Но потом нас сфотографировал местный журналист. Узнал наши с Мисти имена и откуда мы, а на следующий день вышла газета, где я, Иден Мартинез, выжившая в старшей школе округа Вирджил, держала в руках плакат и выступала за контроль оружия. Я не рассказывала журналисту про стрельбу, но два и два несложно сложить.
Не знаю, как газета оказалась у бабушки. Мой университет расположен в нескольких часах езды от округа Вирджил, но она все равно увидела ее. Со слезами позвонила мне и сказала, что гордится мной. Что мной гордится моя семья. Потому что я делала доброе дело. Я боролась за Рози. Родители поделились статьей на «Фейсбуке», а тетя и дядя написали мне имейлы с признательностью. Я впервые стала звездой. Стала Мартинез, какой они хотели меня видеть.
Вот так я стала активисткой. А еще начала пить.

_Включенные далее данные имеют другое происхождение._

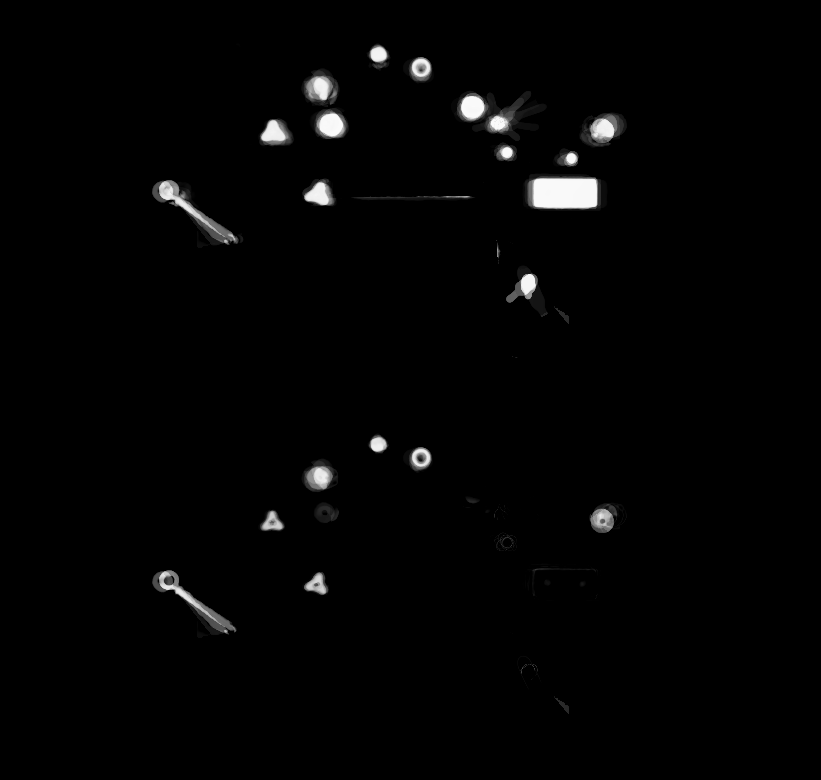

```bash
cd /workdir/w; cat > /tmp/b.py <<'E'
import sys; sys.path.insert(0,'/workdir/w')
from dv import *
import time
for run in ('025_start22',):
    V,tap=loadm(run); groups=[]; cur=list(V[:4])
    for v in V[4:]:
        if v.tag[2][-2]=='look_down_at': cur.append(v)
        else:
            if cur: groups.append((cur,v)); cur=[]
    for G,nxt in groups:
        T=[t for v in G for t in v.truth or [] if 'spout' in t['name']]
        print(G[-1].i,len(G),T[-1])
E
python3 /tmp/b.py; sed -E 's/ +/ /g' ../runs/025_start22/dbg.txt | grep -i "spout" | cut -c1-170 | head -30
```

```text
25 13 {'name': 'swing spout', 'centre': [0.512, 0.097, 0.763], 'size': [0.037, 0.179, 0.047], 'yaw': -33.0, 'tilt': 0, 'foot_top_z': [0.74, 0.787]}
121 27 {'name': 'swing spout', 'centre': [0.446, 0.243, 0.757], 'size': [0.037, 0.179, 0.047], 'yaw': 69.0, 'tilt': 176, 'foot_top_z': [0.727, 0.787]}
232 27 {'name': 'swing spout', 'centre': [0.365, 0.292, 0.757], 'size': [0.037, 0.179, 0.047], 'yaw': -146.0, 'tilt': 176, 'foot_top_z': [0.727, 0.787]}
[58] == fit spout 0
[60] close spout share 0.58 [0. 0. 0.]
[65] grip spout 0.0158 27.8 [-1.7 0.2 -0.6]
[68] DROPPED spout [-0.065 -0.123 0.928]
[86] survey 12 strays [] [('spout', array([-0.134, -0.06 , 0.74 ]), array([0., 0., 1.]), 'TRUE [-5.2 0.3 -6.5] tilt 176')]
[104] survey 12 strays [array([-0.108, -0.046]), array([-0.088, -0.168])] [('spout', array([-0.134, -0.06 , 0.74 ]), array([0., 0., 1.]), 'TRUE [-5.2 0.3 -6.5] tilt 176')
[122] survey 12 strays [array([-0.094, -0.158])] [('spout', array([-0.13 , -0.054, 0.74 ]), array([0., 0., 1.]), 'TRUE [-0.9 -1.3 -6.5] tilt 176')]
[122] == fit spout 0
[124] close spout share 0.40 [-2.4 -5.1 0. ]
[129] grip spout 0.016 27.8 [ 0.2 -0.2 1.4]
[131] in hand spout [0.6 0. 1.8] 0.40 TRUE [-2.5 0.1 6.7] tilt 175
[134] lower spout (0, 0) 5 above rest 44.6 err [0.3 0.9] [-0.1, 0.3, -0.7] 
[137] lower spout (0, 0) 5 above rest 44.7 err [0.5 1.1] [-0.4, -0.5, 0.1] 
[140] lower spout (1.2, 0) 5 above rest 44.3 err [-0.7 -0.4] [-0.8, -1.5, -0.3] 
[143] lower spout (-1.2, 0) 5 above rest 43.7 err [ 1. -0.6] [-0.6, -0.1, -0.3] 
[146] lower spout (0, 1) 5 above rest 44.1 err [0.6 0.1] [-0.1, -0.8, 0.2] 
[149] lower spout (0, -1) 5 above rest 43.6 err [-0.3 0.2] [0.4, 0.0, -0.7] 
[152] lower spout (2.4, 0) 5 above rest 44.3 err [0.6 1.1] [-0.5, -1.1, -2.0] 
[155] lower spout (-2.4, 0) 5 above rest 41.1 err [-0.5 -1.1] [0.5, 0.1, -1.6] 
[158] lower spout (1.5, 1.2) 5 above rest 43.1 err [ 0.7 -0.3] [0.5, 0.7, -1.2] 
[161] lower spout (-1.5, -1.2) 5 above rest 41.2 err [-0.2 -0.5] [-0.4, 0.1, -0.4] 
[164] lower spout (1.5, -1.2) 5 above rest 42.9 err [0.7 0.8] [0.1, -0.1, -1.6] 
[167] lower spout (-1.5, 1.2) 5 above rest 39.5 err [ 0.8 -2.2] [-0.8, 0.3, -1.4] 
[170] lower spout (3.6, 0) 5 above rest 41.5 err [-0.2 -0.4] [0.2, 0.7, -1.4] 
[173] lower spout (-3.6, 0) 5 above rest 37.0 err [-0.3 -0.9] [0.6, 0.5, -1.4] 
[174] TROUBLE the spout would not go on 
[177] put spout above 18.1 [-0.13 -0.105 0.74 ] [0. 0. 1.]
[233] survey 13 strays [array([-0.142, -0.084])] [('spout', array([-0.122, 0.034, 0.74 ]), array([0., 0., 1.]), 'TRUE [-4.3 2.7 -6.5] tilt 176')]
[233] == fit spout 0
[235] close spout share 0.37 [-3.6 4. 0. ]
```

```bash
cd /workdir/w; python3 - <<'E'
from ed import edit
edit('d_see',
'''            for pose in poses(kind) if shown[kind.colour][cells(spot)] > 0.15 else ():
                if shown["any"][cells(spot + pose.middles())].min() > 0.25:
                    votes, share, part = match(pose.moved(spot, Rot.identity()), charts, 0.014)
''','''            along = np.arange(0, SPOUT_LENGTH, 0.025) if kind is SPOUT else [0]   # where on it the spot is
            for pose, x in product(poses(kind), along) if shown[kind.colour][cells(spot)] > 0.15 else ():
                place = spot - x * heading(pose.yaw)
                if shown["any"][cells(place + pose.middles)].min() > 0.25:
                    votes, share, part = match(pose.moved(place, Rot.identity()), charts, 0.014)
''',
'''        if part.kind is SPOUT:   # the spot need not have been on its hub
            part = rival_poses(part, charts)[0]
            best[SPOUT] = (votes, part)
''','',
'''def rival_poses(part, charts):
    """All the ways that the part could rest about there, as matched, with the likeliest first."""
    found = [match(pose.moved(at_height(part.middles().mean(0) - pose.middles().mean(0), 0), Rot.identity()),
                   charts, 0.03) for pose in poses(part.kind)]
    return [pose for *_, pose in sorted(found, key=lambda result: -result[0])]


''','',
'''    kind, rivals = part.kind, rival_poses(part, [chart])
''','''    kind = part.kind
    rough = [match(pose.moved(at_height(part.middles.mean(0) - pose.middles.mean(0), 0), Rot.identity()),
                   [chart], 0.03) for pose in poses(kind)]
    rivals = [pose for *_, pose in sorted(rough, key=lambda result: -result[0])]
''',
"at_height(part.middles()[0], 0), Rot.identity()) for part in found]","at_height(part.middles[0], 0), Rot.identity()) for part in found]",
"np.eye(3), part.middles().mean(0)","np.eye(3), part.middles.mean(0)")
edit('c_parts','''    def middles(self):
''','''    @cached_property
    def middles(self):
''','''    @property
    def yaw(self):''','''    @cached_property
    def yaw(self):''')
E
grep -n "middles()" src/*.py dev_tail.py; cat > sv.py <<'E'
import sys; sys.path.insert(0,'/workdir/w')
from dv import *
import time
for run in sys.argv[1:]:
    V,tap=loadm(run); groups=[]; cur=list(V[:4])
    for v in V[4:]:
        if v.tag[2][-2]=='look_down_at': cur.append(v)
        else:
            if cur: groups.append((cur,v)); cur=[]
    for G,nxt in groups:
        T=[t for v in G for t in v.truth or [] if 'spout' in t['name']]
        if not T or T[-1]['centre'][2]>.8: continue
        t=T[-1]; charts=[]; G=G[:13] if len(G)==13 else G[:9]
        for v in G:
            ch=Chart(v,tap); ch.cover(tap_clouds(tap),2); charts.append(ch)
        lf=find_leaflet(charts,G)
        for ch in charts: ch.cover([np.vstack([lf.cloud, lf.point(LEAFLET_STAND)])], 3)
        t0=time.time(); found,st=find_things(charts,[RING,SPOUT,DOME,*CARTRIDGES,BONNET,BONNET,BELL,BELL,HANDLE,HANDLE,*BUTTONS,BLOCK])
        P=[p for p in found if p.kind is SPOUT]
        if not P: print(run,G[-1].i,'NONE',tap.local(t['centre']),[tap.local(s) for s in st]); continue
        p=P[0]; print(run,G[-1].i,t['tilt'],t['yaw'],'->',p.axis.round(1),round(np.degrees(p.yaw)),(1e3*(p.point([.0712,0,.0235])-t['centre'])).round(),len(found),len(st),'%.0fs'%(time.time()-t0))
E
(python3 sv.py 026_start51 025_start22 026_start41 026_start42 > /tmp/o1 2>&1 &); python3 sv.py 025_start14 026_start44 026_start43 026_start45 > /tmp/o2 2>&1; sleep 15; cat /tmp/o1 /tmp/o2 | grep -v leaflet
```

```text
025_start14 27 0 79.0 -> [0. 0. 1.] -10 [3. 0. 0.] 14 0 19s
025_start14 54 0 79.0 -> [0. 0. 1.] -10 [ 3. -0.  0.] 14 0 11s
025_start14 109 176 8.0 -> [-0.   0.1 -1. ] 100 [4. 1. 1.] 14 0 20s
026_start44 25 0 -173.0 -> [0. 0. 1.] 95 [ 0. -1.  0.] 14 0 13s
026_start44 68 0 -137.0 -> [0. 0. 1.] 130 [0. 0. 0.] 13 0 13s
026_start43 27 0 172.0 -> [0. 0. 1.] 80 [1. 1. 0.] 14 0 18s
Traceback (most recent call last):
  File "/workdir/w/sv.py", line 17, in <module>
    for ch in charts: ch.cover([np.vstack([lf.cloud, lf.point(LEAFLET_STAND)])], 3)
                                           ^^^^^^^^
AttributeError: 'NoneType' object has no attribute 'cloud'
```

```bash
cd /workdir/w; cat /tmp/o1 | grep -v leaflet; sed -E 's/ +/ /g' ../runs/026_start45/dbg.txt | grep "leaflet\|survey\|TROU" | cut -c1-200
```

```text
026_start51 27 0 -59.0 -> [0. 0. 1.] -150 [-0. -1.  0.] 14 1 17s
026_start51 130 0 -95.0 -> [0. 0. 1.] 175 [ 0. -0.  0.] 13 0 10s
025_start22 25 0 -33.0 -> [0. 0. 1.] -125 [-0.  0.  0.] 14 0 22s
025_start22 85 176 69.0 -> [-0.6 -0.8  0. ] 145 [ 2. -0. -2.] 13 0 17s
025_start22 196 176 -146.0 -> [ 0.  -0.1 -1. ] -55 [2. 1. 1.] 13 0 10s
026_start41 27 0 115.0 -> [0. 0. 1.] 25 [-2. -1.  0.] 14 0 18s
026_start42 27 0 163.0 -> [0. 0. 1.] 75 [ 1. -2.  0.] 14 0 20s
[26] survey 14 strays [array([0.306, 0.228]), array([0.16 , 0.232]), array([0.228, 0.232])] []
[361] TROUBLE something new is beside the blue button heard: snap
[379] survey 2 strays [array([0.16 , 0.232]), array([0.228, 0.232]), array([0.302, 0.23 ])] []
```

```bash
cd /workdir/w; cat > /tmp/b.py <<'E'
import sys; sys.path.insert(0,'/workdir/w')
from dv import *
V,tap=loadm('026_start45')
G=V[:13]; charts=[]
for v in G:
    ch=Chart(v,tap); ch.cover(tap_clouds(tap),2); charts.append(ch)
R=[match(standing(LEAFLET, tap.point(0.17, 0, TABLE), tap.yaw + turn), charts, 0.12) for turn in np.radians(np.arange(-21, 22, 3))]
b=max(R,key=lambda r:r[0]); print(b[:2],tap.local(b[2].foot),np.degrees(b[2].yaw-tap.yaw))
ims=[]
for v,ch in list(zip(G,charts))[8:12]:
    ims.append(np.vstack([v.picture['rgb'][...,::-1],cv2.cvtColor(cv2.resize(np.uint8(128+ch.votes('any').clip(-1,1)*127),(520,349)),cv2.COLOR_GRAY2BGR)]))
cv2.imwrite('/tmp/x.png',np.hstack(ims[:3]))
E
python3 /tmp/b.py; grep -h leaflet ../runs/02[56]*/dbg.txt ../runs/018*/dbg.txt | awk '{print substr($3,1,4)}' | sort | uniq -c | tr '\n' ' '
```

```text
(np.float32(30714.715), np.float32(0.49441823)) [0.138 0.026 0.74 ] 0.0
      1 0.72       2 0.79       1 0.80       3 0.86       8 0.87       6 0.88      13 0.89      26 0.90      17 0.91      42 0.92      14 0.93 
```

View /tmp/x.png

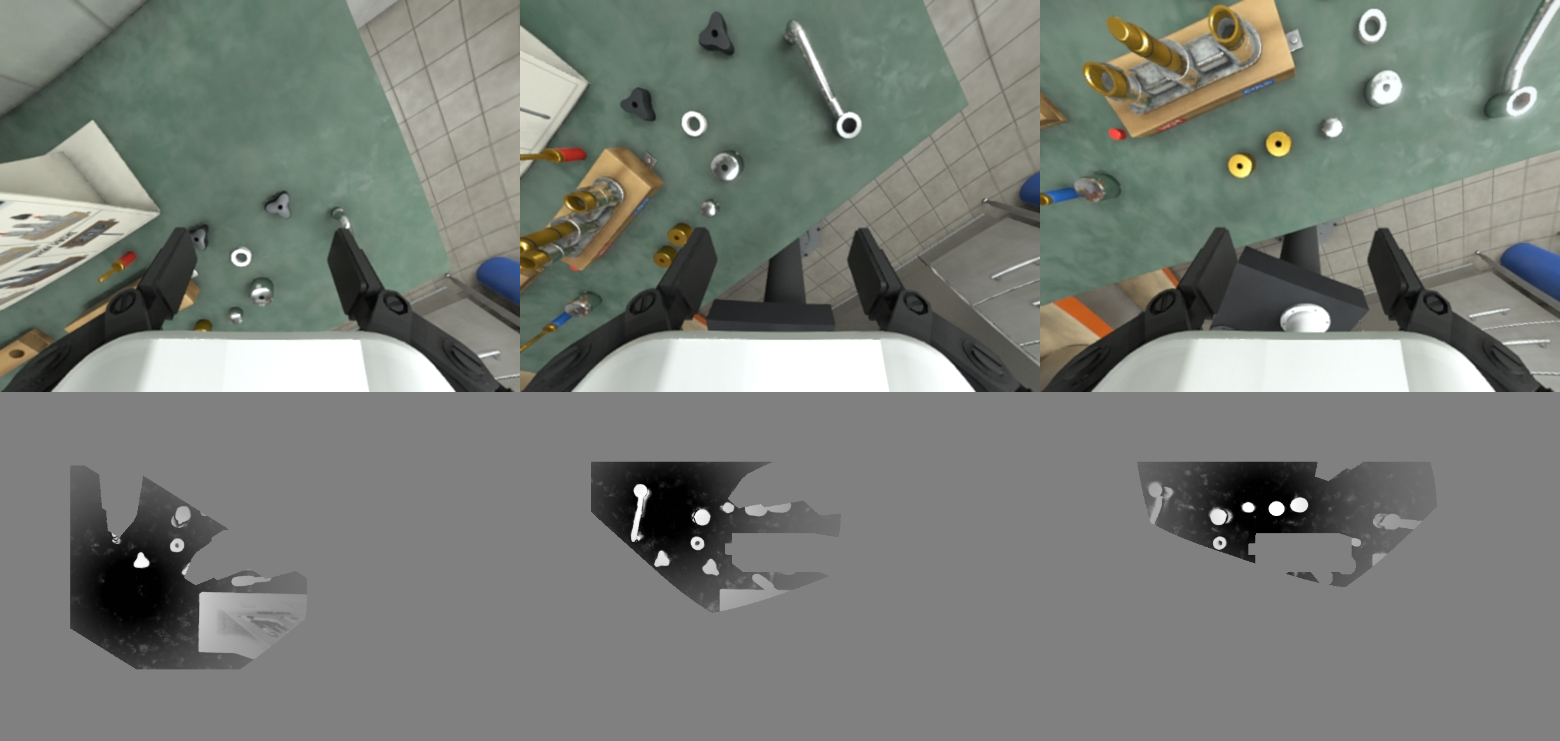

Сначала немного. Один из митингующих предложил мне шот, сказал, он притупит тревогу. Так и случилось. До того дня я ни разу не пила, но мне понравилось. Понравилось, как стал тише голос паники, визжащий в голове. Поэтому, когда на следующих выходных Мисти повела меня на очередной митинг, я решила выпить еще один шот.
Но мне не хотелось расставаться с этим ощущением. Я начала пить на регулярной основе. Понемногу по вечерам, чтобы замедлить мысли и легко заснуть. Но в выходные я позволяла себе пить больше. Достаточно, чтобы не только притупить надрыв, но и заглушить эмоции. Достаточно, чтобы ничего не чувствовать. Я продолжила ходить на митинги. Мисти так этому обрадовалась, что предложила сотрудничество с другими организациями. Она помогла мне написать статью для газеты университета о безопасности кампуса. Обучила меня статистическому анализу и аргументации, а я рассказала ей все, что могла, о реальной ситуации со стрельбой. Когда меня пригласили на первую презентацию перед полной аудиторией, я испугалась, но Мисти решила совместить свои навыки статистического анализа и мой опыт. Пока я паниковала, они с моей девушкой Дженни написали для меня сценарий.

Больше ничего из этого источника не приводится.